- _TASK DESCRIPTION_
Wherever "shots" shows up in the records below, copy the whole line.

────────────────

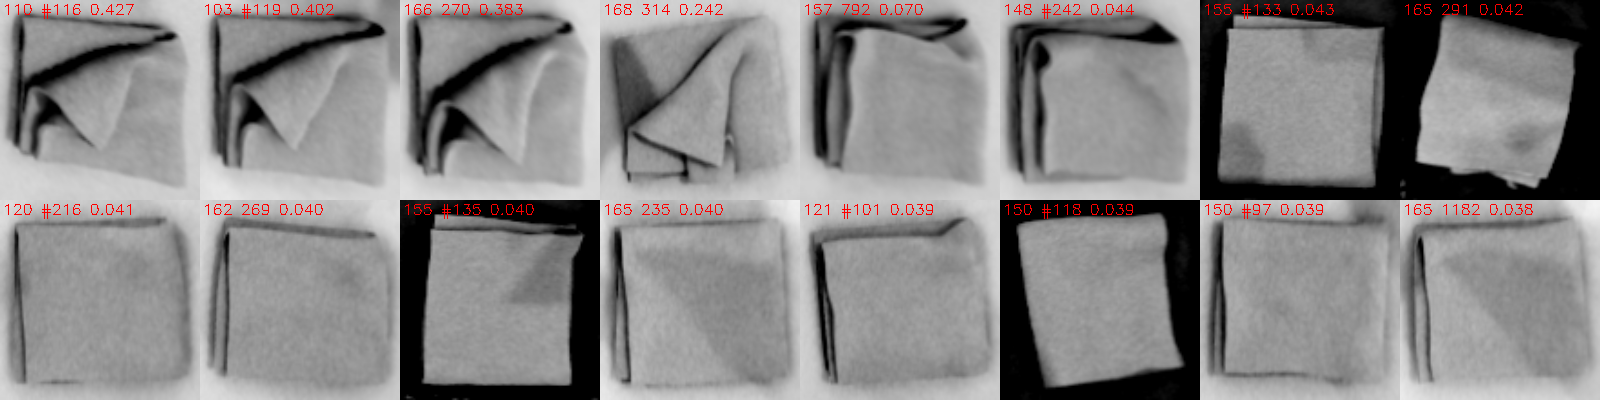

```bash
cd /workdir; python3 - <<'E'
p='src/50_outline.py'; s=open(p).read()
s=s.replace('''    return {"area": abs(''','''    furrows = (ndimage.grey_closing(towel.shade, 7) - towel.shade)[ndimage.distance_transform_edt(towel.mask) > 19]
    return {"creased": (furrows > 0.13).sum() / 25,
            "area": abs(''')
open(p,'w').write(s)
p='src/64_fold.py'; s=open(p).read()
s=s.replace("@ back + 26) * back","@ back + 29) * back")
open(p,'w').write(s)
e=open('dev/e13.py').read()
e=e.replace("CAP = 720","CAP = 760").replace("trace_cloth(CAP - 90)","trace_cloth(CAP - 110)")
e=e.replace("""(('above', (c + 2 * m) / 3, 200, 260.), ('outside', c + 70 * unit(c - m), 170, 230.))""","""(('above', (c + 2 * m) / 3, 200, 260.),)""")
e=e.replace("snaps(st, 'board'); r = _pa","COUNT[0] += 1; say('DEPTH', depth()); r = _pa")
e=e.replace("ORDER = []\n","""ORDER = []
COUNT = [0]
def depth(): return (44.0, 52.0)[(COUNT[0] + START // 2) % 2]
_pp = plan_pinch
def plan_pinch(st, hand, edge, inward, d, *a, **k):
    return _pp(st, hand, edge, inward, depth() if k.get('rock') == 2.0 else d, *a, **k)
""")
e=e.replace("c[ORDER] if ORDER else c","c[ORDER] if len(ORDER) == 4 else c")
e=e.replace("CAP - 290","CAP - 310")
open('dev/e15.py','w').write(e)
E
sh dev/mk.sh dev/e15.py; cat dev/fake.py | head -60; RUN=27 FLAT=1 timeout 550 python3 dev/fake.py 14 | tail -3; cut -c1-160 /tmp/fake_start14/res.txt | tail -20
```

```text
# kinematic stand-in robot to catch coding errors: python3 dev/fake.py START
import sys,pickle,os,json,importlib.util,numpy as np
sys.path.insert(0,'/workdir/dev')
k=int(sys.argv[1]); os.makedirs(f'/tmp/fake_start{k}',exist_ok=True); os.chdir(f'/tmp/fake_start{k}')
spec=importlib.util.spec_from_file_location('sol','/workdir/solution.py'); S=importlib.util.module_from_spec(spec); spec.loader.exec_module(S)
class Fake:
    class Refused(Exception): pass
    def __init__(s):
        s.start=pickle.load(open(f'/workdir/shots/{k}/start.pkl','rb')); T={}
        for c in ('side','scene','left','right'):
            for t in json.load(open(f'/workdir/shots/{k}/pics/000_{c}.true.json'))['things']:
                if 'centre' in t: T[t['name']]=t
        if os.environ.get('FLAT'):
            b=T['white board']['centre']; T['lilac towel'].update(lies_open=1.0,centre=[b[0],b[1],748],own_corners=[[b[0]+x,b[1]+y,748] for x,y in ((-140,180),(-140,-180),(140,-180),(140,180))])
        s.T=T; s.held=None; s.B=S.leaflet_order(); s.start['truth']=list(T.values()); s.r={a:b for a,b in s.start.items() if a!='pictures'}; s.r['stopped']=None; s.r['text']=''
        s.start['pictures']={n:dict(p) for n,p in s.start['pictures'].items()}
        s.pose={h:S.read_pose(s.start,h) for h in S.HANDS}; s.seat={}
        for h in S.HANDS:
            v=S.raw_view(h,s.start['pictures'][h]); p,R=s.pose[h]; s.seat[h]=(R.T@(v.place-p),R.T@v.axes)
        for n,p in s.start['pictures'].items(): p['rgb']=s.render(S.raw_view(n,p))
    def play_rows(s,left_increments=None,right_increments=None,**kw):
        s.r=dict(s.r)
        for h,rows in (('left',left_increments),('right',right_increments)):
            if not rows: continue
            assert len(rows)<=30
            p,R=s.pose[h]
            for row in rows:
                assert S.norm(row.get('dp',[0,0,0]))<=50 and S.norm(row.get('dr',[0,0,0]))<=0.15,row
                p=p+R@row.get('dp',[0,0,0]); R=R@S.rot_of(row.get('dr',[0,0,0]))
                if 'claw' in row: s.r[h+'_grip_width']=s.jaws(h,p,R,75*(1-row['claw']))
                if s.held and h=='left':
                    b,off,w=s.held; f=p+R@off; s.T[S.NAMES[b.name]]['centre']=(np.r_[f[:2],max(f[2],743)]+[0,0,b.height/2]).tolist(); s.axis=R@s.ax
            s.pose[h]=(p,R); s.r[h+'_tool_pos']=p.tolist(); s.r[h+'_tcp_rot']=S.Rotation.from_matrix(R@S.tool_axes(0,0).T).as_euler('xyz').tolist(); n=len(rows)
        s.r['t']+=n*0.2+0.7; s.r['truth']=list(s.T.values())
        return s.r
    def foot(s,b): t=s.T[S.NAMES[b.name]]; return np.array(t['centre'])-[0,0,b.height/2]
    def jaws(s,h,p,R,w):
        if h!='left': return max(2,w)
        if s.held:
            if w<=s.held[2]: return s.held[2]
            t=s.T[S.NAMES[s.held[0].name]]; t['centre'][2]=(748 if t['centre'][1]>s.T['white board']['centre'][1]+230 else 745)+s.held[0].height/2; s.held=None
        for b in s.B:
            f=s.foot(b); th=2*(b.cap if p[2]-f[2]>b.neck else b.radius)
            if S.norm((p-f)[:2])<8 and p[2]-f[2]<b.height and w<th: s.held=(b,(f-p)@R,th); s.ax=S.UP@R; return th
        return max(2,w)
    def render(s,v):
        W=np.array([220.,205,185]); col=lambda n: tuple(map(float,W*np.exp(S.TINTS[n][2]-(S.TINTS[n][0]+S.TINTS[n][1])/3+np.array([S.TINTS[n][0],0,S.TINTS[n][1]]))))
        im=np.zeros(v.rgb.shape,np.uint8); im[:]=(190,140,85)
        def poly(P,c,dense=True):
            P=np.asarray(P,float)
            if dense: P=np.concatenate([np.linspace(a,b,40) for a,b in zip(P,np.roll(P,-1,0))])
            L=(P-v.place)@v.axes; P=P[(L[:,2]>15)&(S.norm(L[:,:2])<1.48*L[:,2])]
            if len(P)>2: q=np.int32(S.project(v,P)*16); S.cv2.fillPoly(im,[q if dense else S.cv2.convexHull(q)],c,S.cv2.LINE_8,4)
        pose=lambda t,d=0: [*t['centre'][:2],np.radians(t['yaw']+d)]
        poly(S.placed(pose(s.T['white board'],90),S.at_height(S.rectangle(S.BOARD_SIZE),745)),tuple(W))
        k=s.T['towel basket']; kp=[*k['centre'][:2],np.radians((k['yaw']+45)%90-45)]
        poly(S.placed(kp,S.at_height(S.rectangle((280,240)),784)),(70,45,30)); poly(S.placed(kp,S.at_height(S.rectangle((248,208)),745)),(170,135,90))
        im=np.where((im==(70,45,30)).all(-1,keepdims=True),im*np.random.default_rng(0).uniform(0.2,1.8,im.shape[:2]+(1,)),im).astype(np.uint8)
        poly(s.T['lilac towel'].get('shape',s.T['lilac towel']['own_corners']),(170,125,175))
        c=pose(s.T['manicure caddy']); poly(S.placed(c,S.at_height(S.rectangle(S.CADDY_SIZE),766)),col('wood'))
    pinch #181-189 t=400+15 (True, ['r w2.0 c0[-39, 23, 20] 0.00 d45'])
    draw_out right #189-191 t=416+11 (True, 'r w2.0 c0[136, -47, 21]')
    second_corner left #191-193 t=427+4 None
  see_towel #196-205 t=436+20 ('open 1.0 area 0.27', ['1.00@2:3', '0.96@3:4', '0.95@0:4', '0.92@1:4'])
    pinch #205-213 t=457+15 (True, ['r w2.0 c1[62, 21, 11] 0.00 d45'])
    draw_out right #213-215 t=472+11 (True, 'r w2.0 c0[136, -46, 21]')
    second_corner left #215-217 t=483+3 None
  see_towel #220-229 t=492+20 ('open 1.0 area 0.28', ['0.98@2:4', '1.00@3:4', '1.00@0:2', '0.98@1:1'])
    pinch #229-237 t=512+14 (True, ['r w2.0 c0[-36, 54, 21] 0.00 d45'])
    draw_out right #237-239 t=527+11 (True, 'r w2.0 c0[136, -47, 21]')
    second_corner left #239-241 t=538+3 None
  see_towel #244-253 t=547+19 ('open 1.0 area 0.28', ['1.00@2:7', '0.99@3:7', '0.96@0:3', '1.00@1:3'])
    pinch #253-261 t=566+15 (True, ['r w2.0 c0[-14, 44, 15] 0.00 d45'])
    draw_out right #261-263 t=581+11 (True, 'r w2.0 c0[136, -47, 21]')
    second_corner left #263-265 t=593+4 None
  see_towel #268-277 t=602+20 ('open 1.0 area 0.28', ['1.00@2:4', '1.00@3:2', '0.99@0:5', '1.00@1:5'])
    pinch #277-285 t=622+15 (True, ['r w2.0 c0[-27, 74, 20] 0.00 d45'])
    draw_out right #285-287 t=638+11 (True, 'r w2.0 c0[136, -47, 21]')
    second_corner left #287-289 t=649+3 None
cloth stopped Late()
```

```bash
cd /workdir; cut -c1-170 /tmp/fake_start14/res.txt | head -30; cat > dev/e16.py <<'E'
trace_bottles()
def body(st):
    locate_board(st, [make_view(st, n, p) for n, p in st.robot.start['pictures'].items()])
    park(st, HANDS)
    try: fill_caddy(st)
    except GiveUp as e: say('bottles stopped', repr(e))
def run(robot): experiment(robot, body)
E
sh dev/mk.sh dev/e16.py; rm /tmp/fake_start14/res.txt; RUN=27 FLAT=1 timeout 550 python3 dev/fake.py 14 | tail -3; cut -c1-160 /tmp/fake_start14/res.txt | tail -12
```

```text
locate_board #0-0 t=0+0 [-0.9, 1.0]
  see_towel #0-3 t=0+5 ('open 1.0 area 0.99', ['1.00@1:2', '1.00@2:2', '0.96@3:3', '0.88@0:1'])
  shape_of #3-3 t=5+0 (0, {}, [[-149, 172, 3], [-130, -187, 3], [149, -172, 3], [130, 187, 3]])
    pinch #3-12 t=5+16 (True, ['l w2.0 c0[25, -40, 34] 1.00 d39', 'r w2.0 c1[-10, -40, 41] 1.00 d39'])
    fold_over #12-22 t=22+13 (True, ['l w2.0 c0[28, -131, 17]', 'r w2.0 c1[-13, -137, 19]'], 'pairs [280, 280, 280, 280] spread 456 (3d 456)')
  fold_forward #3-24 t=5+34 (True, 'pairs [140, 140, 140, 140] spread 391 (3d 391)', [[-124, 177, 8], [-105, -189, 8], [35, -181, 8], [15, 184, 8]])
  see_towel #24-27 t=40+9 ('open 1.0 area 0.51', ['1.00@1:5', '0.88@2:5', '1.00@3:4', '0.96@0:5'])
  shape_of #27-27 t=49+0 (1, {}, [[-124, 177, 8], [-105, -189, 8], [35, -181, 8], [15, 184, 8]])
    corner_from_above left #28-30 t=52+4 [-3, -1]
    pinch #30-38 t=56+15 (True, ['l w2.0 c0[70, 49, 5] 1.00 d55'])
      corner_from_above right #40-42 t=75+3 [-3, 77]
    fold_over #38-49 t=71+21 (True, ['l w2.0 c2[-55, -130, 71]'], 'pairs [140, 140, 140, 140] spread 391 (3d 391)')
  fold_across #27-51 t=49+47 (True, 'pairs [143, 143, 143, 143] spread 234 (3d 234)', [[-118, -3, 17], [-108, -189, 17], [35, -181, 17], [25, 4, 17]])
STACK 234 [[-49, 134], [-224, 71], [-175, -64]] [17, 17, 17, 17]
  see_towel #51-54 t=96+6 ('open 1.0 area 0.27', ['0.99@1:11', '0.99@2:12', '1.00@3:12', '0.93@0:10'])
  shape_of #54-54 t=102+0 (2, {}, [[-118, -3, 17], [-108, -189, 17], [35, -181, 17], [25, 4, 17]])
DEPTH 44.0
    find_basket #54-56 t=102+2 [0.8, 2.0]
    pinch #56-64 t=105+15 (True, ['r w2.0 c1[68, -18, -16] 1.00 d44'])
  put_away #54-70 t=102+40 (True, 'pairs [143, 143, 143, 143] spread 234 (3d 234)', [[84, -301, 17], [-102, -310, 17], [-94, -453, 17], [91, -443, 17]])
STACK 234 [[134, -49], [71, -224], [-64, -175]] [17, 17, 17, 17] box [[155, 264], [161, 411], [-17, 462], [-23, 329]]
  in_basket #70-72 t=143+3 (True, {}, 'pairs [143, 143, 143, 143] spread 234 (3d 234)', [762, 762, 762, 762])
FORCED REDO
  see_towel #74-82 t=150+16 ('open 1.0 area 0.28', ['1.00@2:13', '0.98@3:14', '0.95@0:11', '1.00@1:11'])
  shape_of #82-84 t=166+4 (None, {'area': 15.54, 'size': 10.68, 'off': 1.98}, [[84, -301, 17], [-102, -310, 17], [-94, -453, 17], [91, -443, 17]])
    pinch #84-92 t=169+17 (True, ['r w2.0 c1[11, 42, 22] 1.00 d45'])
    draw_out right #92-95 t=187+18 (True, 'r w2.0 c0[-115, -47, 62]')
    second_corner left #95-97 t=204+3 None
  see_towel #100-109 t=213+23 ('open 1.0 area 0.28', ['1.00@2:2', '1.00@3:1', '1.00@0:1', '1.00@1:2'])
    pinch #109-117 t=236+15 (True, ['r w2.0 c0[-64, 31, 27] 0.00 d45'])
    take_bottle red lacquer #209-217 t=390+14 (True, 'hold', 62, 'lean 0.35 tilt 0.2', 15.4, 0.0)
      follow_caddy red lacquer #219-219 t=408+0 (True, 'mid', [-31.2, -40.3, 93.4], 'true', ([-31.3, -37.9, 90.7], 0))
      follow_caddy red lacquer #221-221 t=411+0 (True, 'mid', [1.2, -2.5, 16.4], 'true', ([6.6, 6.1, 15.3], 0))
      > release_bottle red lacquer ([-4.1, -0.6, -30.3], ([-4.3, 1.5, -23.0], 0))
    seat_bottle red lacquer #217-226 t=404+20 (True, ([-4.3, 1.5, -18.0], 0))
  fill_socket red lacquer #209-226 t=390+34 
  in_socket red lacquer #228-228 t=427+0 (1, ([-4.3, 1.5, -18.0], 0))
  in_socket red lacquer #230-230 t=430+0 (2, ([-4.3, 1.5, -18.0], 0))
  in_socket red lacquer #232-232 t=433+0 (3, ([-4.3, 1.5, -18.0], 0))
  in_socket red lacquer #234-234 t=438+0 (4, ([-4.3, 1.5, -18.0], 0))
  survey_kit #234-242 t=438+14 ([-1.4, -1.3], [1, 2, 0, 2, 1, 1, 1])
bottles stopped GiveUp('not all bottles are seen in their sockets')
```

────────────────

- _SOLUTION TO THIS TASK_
        s.start=pickle.load(open(f'/workdir/shots/{k}/start.pkl','rb')); T={}
            for t in json.load(open(f'/workdir/shots/{k}/pics/000_{c}.true.json'))['things']:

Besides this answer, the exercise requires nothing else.